Здание было обнесено кованой оградой шести футов высотой. Дюк сообщил, что ворота запираются на засов и открываются внутрь. Здание имело четыре этажа, включая чердак, и было скорее вытянуто в высоту, чем в длину. Его фасад был облицован темно-красным кирпичом с примесью бетона. Приблизительно через каждые три фута вдоль торца здания ровными рядами располагались высокие узкие окна, обрамленные выкрашенными в синий цвет металлическими рамами.
Когда Квин с Дюком подошли ближе, то смогли разглядеть на стенах следы от пуль, сохранившиеся со времен взятия Берлина в конце Второй мировой войны.
— Только не обольщайся насчет кирпичной кладки, — предостерег Дюк. — Под ней бетонный слой добрых полметра толщиной.
— Где находится нужное нам место? — спросил Квин.

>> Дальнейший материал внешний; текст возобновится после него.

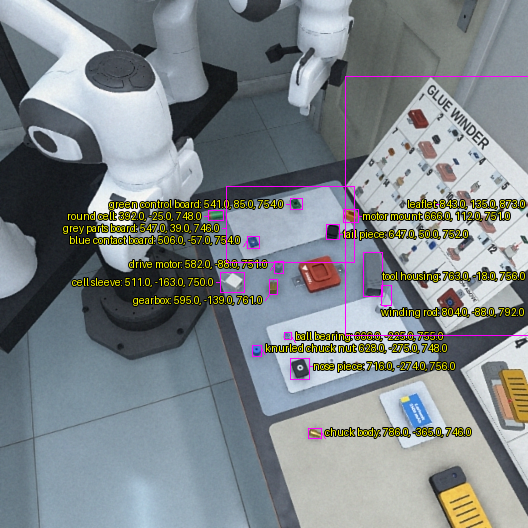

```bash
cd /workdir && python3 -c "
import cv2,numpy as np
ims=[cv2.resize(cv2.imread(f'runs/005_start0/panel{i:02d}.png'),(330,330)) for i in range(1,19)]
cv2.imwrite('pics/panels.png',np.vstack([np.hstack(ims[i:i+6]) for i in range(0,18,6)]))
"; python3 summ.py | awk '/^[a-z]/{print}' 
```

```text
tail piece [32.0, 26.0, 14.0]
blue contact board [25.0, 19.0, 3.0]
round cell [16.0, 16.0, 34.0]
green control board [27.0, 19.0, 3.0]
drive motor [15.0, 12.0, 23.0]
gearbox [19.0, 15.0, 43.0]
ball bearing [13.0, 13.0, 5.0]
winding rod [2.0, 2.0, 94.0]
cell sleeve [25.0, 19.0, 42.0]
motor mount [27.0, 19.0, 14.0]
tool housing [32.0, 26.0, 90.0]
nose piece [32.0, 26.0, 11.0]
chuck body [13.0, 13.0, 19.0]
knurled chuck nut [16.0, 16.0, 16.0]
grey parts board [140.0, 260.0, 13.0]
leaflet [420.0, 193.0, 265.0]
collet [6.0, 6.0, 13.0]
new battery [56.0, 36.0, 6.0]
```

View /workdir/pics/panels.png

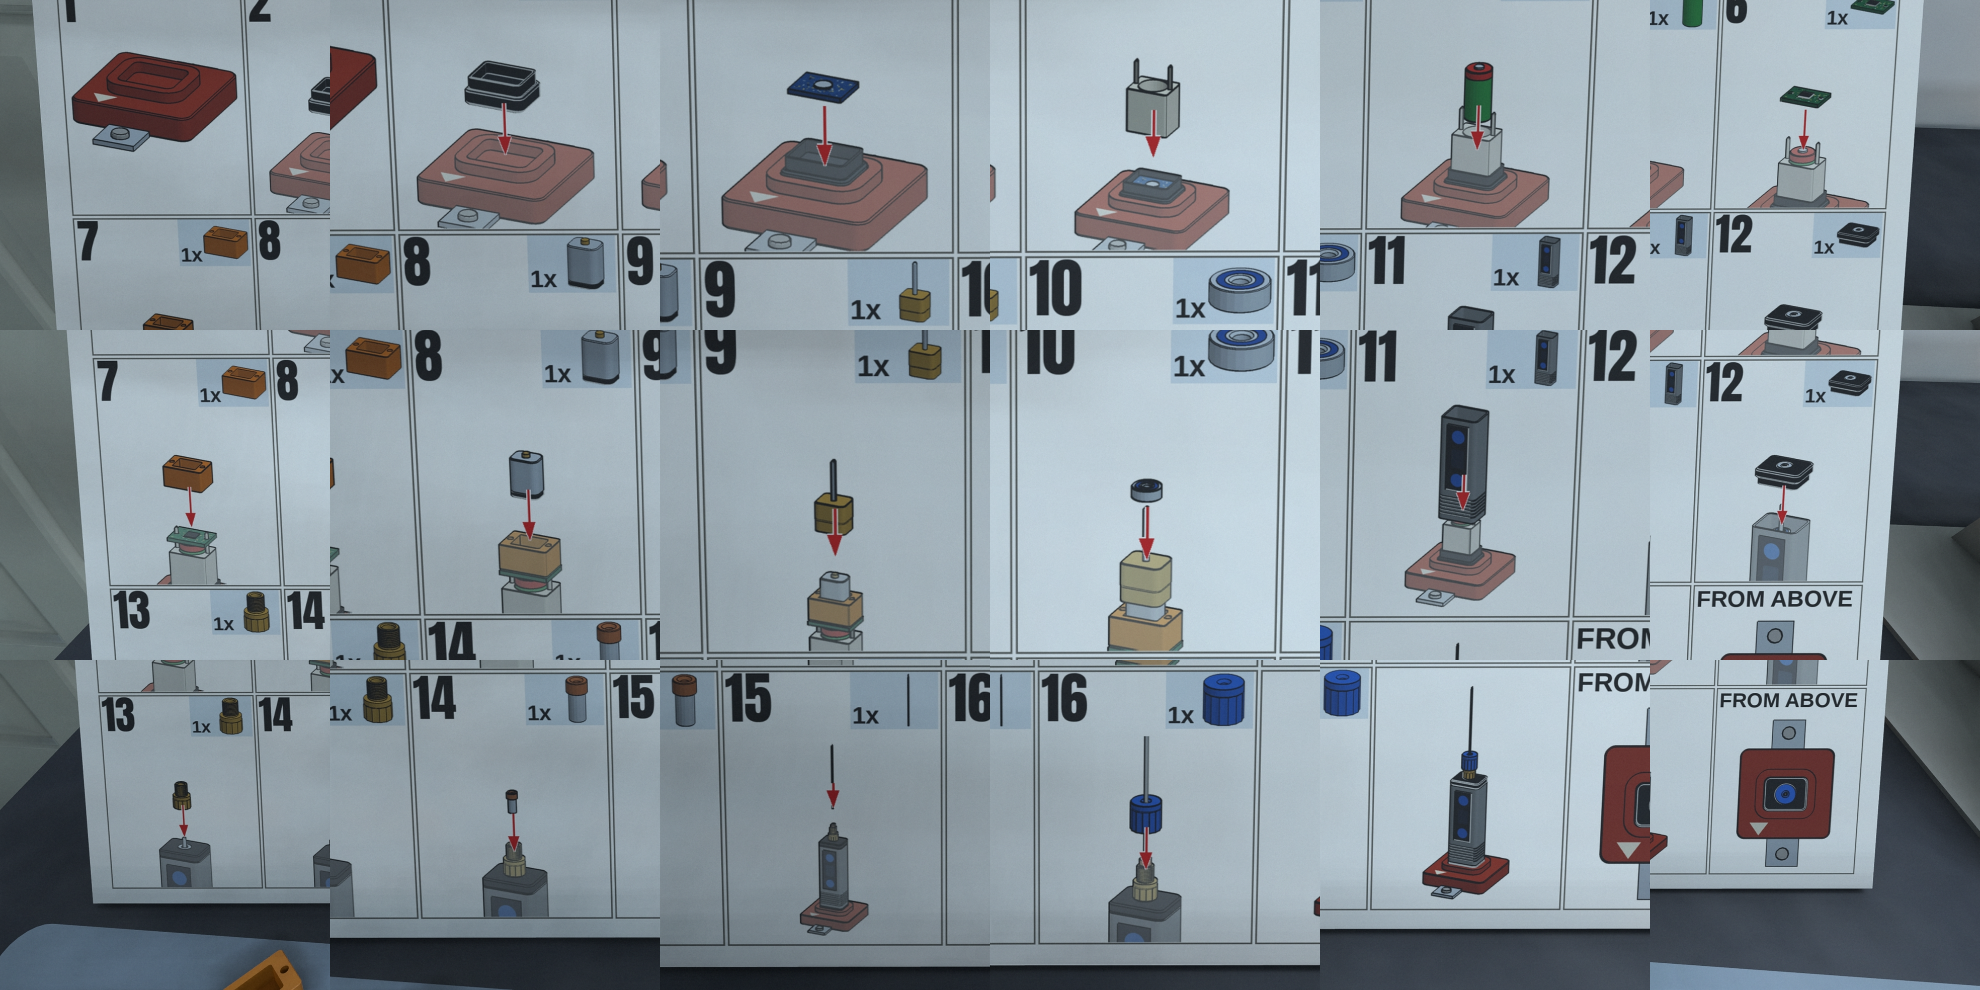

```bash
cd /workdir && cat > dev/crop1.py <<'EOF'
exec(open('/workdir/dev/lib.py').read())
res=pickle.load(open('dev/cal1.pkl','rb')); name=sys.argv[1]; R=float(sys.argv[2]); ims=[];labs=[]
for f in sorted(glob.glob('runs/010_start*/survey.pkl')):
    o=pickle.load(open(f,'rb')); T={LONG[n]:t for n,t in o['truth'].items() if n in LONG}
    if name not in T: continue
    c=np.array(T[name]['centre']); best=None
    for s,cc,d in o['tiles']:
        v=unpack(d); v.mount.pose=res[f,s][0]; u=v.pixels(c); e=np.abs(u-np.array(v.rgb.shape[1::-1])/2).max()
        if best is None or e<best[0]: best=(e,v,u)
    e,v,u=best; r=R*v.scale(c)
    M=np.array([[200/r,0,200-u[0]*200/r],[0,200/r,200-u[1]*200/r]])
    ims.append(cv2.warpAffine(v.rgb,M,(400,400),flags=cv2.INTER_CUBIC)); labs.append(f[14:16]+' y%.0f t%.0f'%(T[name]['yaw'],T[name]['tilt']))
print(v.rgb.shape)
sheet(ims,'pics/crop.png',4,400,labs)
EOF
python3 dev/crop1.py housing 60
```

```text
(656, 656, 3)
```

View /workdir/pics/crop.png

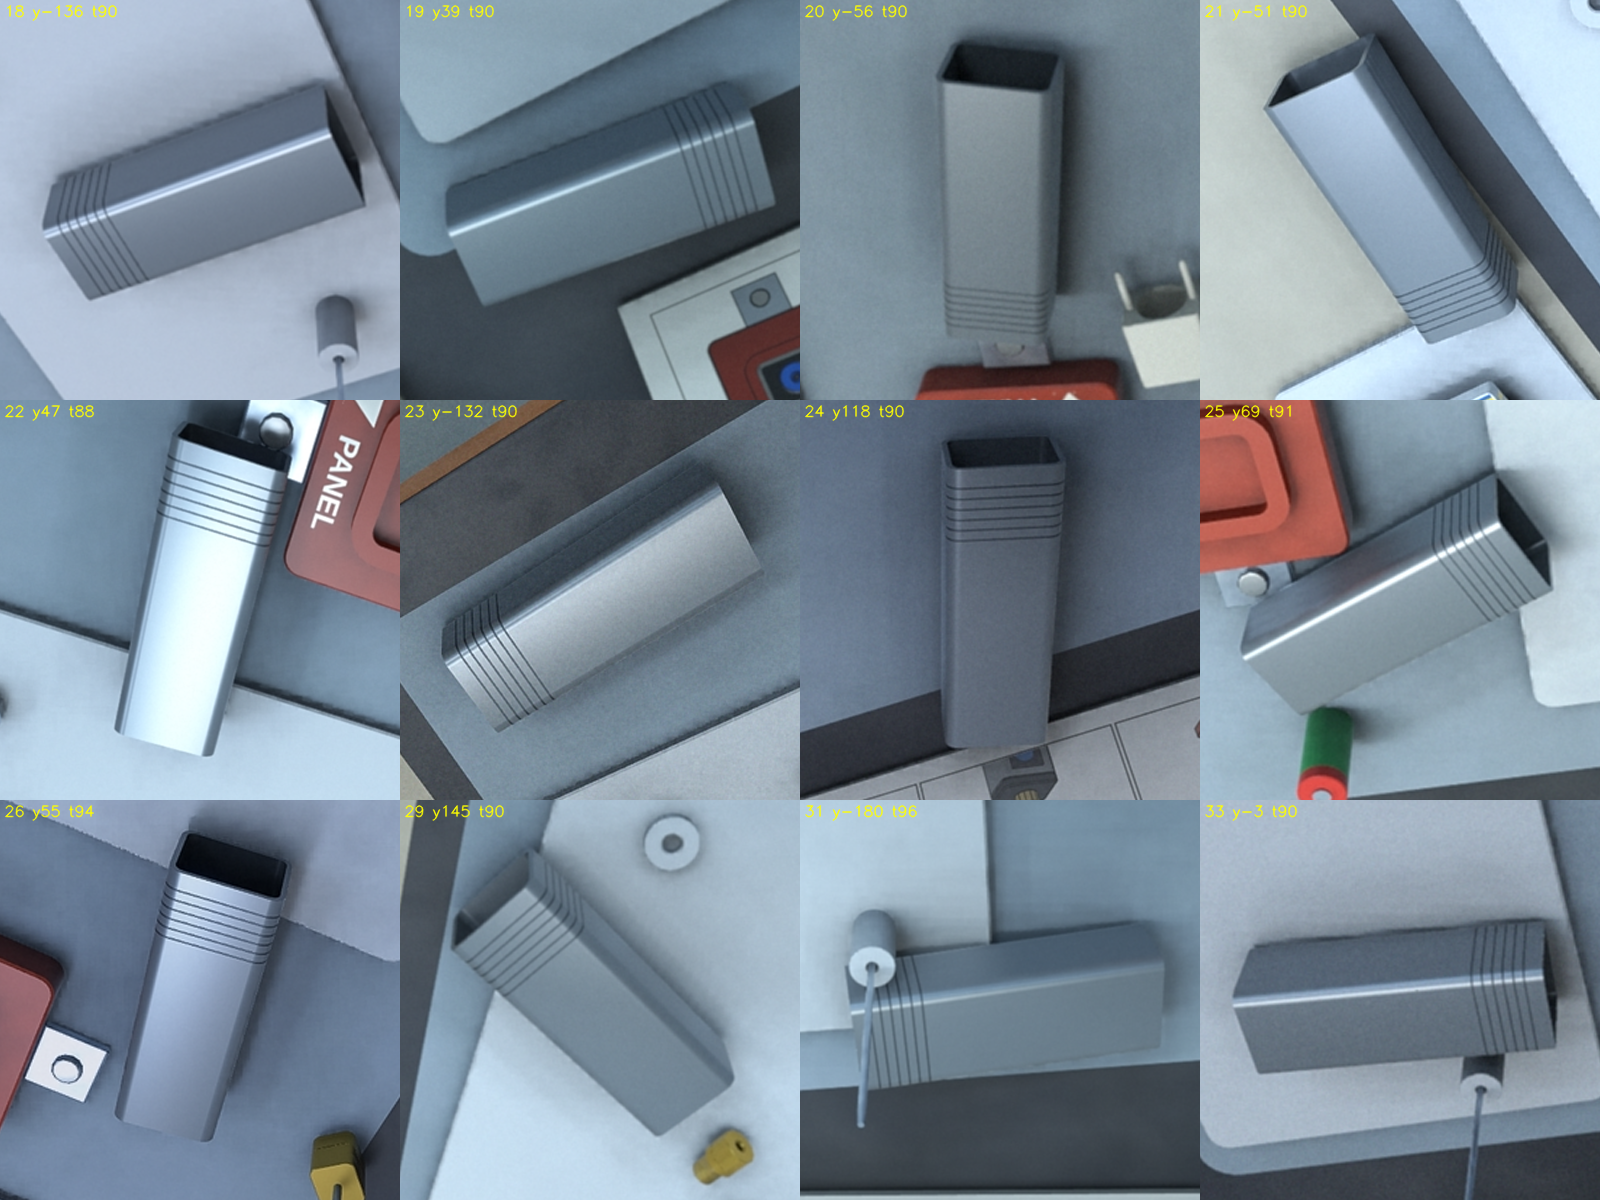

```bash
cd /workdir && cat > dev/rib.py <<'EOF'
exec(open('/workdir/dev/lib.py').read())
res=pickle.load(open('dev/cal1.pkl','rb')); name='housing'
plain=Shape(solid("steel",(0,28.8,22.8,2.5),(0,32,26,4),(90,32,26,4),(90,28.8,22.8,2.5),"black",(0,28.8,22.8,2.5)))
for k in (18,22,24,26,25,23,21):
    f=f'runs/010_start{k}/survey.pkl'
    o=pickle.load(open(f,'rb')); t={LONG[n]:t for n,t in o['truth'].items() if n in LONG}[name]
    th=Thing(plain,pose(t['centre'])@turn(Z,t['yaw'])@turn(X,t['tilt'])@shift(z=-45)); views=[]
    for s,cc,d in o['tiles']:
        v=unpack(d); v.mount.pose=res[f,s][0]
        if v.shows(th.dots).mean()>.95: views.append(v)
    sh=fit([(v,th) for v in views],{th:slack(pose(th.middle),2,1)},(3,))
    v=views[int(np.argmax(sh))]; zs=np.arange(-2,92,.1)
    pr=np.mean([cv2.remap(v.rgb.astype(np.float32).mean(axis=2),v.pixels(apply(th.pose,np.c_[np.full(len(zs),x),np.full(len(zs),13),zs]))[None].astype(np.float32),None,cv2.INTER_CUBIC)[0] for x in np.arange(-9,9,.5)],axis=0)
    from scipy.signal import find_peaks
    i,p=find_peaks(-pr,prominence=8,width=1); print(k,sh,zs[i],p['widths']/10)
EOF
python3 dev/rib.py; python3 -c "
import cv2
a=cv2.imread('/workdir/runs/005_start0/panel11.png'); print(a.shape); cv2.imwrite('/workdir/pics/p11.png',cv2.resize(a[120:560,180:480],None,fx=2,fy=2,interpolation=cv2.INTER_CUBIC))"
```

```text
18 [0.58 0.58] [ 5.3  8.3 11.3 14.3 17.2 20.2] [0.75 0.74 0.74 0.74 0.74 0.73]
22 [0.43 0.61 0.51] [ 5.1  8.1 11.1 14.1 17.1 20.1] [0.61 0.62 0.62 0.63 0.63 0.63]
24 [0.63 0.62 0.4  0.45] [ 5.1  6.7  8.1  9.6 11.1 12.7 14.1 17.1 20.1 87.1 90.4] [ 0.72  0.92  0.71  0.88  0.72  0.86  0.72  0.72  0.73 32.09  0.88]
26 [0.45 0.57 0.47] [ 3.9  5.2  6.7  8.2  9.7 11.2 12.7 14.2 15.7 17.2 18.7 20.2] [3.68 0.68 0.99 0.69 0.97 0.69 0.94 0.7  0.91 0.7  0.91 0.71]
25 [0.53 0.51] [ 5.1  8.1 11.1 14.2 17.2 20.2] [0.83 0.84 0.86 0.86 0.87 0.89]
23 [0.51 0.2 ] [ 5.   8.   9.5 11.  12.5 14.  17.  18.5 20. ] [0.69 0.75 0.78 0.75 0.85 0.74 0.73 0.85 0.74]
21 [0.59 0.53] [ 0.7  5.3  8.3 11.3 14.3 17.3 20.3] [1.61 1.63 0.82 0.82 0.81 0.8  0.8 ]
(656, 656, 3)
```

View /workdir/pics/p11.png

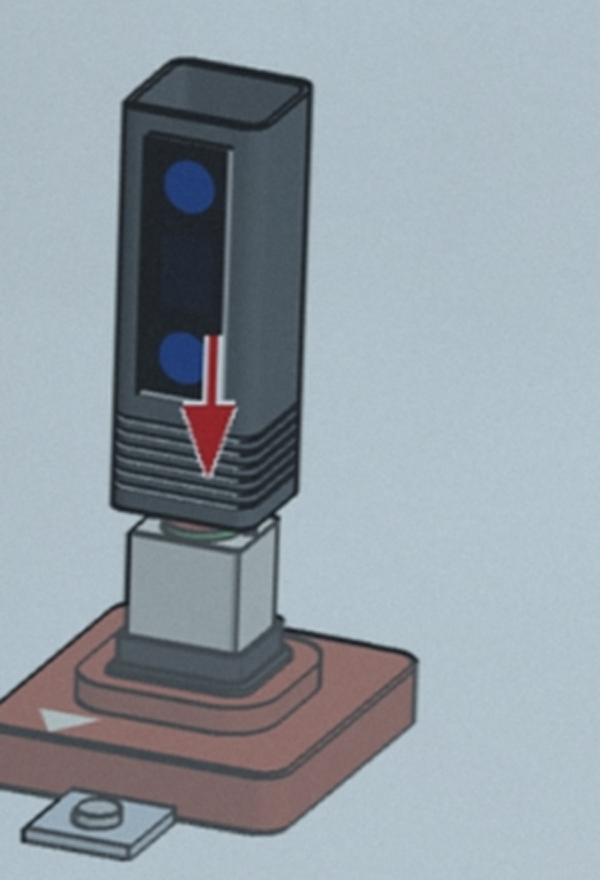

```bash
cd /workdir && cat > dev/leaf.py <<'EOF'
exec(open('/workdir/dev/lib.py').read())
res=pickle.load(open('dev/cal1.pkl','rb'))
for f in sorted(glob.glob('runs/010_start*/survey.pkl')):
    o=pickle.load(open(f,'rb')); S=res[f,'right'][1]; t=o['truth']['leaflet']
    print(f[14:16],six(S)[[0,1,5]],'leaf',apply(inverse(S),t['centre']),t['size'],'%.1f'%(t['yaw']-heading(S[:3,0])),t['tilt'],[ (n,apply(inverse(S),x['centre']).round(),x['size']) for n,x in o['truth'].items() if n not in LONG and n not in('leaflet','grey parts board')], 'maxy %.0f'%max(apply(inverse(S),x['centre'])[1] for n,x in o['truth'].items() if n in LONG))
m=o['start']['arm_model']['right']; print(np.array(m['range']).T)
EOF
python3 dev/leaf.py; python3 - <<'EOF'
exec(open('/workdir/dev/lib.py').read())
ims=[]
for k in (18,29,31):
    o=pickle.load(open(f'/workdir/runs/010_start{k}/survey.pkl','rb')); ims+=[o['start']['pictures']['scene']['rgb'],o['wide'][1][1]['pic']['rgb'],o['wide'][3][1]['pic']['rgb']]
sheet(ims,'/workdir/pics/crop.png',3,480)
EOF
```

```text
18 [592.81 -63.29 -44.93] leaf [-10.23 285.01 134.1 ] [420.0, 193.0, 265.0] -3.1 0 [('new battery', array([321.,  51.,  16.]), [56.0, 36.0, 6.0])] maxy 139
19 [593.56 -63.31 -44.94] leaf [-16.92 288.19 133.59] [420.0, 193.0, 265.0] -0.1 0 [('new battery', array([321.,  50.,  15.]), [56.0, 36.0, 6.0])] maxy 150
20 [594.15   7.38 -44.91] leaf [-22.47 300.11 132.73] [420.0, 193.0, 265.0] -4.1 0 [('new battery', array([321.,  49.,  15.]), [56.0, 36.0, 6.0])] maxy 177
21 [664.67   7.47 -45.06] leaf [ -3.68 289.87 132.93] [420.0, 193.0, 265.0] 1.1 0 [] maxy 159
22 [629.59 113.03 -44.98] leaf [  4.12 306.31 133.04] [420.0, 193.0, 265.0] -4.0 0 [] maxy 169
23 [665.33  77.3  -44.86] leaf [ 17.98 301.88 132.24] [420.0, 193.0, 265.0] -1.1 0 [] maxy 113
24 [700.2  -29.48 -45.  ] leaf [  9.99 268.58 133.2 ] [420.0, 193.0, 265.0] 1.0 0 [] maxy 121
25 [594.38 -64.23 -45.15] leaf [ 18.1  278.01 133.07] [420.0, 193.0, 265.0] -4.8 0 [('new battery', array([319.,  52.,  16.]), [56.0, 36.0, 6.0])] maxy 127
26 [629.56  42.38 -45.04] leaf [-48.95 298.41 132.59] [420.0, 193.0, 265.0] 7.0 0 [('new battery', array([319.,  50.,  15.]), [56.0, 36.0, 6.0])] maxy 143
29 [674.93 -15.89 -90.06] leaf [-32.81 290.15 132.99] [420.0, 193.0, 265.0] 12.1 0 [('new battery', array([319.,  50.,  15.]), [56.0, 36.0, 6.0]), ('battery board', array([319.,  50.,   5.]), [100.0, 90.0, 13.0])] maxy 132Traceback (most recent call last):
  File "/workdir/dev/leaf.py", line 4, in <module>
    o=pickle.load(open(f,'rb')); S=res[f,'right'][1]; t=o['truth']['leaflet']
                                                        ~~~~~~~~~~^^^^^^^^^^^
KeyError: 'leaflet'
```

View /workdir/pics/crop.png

Он тщательно изучил светокопию плана, но надеялся получить от Дюка более подробную информацию.
Тот указал на юго-западный угол здания:
— Здесь. Вход с противоположной стороны. Добрых две трети свободного пространства, ограниченного сверху только чердаком. Высота — четыре этажа. Приблизительно двадцать метров в длину и столько же в ширину.
— Немалое помещение.
— Когда-то в нем стояли станки. А теперь пусто. С задней стороны дома есть лестница. На каждом этаже располагается по две комнаты. Одна из них размером шесть на восемь метров. Другая — десять на двадцать.
— И каждая из них используется?
— Не думаю. Скорее всего, только те, что находятся на первом и втором этажах. — Дюк запнулся. — Прости, я забыл, что ты американец. На втором и третьем этажах.
В Европе так называемым первым этажом назывался не тот, который находился на уровне земли, а следующий за ним. Но Квин и сам уже понял, что Дюк имел в виду.
— Ты уверен, что это то, что нам надо? — спросил он.
— Да, — ответил Дюк. — Чердак занимает огромную площадь. Покрывает сверху все здание. Но насколько я мог заметить, пустует без дела. Я бы не советовал тебе туда забираться. Много лет назад мне довелось однажды оказаться внутри. Но даже в те далекие времена чердачный пол находился в весьма плачевном состоянии. Провалишься — падать придется долго.
— А как насчет подвала?
Дюк покачал головой.
— Там я ни разу не был, — признался он.
На копии плана подвал был изображен в виде единого просторного помещения. Больше ничего на нем не значилось.
— Когда, по-твоему, мне будет лучше проникнуть внутрь?
— Сегодня. Если ты готов. Чем ближе день намеченной здесь встречи, тем сложнее будет это осуществить. Таково мое личное мнение. Может, я не прав?
— Прав. Одного не могу взять в толк. Как туда попасть?
Дюк улыбнулся. Сунул руку в карман, что стоило ему немалых усилий, и выудил оттуда блестящий ключик.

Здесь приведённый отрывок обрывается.